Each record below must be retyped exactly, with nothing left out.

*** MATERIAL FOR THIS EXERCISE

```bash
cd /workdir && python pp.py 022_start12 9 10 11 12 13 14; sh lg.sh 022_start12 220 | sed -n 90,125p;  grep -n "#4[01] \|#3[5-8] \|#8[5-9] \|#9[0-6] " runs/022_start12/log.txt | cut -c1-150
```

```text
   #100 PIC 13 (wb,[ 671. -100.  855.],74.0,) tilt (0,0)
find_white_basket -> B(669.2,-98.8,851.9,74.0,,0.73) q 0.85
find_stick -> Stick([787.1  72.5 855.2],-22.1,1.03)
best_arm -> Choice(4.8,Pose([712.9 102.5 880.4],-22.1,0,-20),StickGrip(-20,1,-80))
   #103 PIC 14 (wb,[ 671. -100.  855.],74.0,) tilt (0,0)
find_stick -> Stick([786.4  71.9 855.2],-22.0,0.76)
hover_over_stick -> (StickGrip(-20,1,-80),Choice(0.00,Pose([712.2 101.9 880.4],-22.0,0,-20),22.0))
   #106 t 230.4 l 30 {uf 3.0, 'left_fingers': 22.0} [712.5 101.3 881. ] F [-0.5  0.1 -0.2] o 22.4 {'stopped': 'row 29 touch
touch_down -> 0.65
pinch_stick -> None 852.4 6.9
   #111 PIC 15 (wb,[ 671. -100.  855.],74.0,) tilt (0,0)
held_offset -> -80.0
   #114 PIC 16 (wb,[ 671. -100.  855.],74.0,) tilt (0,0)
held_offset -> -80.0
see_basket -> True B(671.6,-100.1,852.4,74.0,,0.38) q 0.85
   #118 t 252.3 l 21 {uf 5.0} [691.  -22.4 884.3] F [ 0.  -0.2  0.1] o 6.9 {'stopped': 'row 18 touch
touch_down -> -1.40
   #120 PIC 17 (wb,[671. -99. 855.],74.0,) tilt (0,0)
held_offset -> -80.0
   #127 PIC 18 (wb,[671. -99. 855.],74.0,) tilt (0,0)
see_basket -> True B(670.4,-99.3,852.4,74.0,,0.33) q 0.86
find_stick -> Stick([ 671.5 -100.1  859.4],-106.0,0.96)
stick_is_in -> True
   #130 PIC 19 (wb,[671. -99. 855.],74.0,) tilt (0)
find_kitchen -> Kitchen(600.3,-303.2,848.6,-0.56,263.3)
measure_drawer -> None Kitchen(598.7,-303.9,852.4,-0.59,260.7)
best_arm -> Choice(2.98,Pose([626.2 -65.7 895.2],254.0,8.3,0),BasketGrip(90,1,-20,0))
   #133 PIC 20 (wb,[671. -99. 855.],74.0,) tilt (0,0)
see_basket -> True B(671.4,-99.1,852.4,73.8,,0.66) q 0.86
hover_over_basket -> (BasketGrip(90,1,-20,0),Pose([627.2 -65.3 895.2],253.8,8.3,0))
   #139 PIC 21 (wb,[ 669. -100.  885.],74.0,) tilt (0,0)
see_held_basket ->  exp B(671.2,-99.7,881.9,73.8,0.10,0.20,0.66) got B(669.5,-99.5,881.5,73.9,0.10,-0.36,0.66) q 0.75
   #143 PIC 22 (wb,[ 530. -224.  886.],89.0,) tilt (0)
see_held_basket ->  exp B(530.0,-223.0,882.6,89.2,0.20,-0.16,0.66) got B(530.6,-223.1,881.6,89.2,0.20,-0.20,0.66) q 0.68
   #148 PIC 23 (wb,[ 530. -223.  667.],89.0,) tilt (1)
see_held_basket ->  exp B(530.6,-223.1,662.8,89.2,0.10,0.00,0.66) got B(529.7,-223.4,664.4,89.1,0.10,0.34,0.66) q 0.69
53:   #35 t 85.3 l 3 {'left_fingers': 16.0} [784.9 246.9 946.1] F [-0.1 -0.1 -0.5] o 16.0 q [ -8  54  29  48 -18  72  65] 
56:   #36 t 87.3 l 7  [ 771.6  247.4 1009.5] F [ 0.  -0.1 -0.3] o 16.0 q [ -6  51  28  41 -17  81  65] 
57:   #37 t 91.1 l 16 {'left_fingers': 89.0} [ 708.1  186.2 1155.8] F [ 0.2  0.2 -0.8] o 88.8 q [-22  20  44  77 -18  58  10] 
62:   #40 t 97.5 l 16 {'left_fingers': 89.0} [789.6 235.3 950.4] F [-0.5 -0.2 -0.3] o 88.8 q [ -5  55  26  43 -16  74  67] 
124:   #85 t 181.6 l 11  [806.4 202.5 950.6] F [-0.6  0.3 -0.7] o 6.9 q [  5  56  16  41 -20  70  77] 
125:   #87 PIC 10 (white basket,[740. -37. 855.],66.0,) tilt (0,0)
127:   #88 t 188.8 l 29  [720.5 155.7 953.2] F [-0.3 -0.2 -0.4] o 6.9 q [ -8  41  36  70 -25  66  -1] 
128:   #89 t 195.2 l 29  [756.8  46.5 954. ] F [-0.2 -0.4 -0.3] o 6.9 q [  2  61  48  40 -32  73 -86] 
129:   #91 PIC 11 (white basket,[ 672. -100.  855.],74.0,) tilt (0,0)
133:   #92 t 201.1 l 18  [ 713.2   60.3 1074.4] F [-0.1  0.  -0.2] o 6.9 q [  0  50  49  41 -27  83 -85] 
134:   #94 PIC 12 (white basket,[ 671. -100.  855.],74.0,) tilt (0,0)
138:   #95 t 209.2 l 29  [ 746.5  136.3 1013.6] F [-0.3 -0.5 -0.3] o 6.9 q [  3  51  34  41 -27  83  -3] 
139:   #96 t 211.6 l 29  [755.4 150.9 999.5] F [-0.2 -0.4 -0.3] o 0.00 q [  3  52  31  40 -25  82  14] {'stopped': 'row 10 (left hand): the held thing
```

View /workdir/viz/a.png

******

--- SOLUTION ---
```bash
cd /workdir && python pp.py 022_start12 9 10 11 12 13 14; sh lg.sh 022_start12 220 | sed -n 90,125p;  grep -n "#4[01] \|#3[5-8] \|#8[5-9] \|#9[0-6] " runs/022_start12/log.txt | cut -c1-150
```

```text
   #100 PIC 13 (wb,[ 671. -100.  855.],74.0,) tilt (0,0)
find_white_basket -> B(669.2,-98.8,851.9,74.0,,0.73) q 0.85
find_stick -> Stick([787.1  72.5 855.2],-22.1,1.03)
best_arm -> Choice(4.8,Pose([712.9 102.5 880.4],-22.1,0,-20),StickGrip(-20,1,-80))
   #103 PIC 14 (wb,[ 671. -100.  855.],74.0,) tilt (0,0)
find_stick -> Stick([786.4  71.9 855.2],-22.0,0.76)
hover_over_stick -> (StickGrip(-20,1,-80),Choice(0.00,Pose([712.2 101.9 880.4],-22.0,0,-20),22.0))
   #106 t 230.4 l 30 {uf 3.0, 'left_fingers': 22.0} [712.5 101.3 881. ] F [-0.5  0.1 -0.2] o 22.4 {'stopped': 'row 29 touch
touch_down -> 0.65
pinch_stick -> None 852.4 6.9
   #111 PIC 15 (wb,[ 671. -100.  855.],74.0,) tilt (0,0)
held_offset -> -80.0
   #114 PIC 16 (wb,[ 671. -100.  855.],74.0,) tilt (0,0)
held_offset -> -80.0
see_basket -> True B(671.6,-100.1,852.4,74.0,,0.38) q 0.85
   #118 t 252.3 l 21 {uf 5.0} [691.  -22.4 884.3] F [ 0.  -0.2  0.1] o 6.9 {'stopped': 'row 18 touch
touch_down -> -1.40
   #120 PIC 17 (wb,[671. -99. 855.],74.0,) tilt (0,0)
held_offset -> -80.0
   #127 PIC 18 (wb,[671. -99. 855.],74.0,) tilt (0,0)
see_basket -> True B(670.4,-99.3,852.4,74.0,,0.33) q 0.86
find_stick -> Stick([ 671.5 -100.1  859.4],-106.0,0.96)
stick_is_in -> True
   #130 PIC 19 (wb,[671. -99. 855.],74.0,) tilt (0)
find_kitchen -> Kitchen(600.3,-303.2,848.6,-0.56,263.3)
measure_drawer -> None Kitchen(598.7,-303.9,852.4,-0.59,260.7)
best_arm -> Choice(2.98,Pose([626.2 -65.7 895.2],254.0,8.3,0),BasketGrip(90,1,-20,0))
   #133 PIC 20 (wb,[671. -99. 855.],74.0,) tilt (0,0)
see_basket -> True B(671.4,-99.1,852.4,73.8,,0.66) q 0.86
hover_over_basket -> (BasketGrip(90,1,-20,0),Pose([627.2 -65.3 895.2],253.8,8.3,0))
   #139 PIC 21 (wb,[ 669. -100.  885.],74.0,) tilt (0,0)
see_held_basket ->  exp B(671.2,-99.7,881.9,73.8,0.10,0.20,0.66) got B(669.5,-99.5,881.5,73.9,0.10,-0.36,0.66) q 0.75
   #143 PIC 22 (wb,[ 530. -224.  886.],89.0,) tilt (0)
see_held_basket ->  exp B(530.0,-223.0,882.6,89.2,0.20,-0.16,0.66) got B(530.6,-223.1,881.6,89.2,0.20,-0.20,0.66) q 0.68
   #148 PIC 23 (wb,[ 530. -223.  667.],89.0,) tilt (1)
see_held_basket ->  exp B(530.6,-223.1,662.8,89.2,0.10,0.00,0.66) got B(529.7,-223.4,664.4,89.1,0.10,0.34,0.66) q 0.69
53:   #35 t 85.3 l 3 {'left_fingers': 16.0} [784.9 246.9 946.1] F [-0.1 -0.1 -0.5] o 16.0 q [ -8  54  29  48 -18  72  65] 
56:   #36 t 87.3 l 7  [ 771.6  247.4 1009.5] F [ 0.  -0.1 -0.3] o 16.0 q [ -6  51  28  41 -17  81  65] 
57:   #37 t 91.1 l 16 {'left_fingers': 89.0} [ 708.1  186.2 1155.8] F [ 0.2  0.2 -0.8] o 88.8 q [-22  20  44  77 -18  58  10] 
62:   #40 t 97.5 l 16 {'left_fingers': 89.0} [789.6 235.3 950.4] F [-0.5 -0.2 -0.3] o 88.8 q [ -5  55  26  43 -16  74  67] 
124:   #85 t 181.6 l 11  [806.4 202.5 950.6] F [-0.6  0.3 -0.7] o 6.9 q [  5  56  16  41 -20  70  77] 
125:   #87 PIC 10 (white basket,[740. -37. 855.],66.0,) tilt (0,0)
127:   #88 t 188.8 l 29  [720.5 155.7 953.2] F [-0.3 -0.2 -0.4] o 6.9 q [ -8  41  36  70 -25  66  -1] 
128:   #89 t 195.2 l 29  [756.8  46.5 954. ] F [-0.2 -0.4 -0.3] o 6.9 q [  2  61  48  40 -32  73 -86] 
129:   #91 PIC 11 (white basket,[ 672. -100.  855.],74.0,) tilt (0,0)
133:   #92 t 201.1 l 18  [ 713.2   60.3 1074.4] F [-0.1  0.  -0.2] o 6.9 q [  0  50  49  41 -27  83 -85] 
134:   #94 PIC 12 (white basket,[ 671. -100.  855.],74.0,) tilt (0,0)
138:   #95 t 209.2 l 29  [ 746.5  136.3 1013.6] F [-0.3 -0.5 -0.3] o 6.9 q [  3  51  34  41 -27  83  -3] 
139:   #96 t 211.6 l 29  [755.4 150.9 999.5] F [-0.2 -0.4 -0.3] o 0.00 q [  3  52  31  40 -25  82  14] {'stopped': 'row 10 (left hand): the held thing
```

View /workdir/viz/a.png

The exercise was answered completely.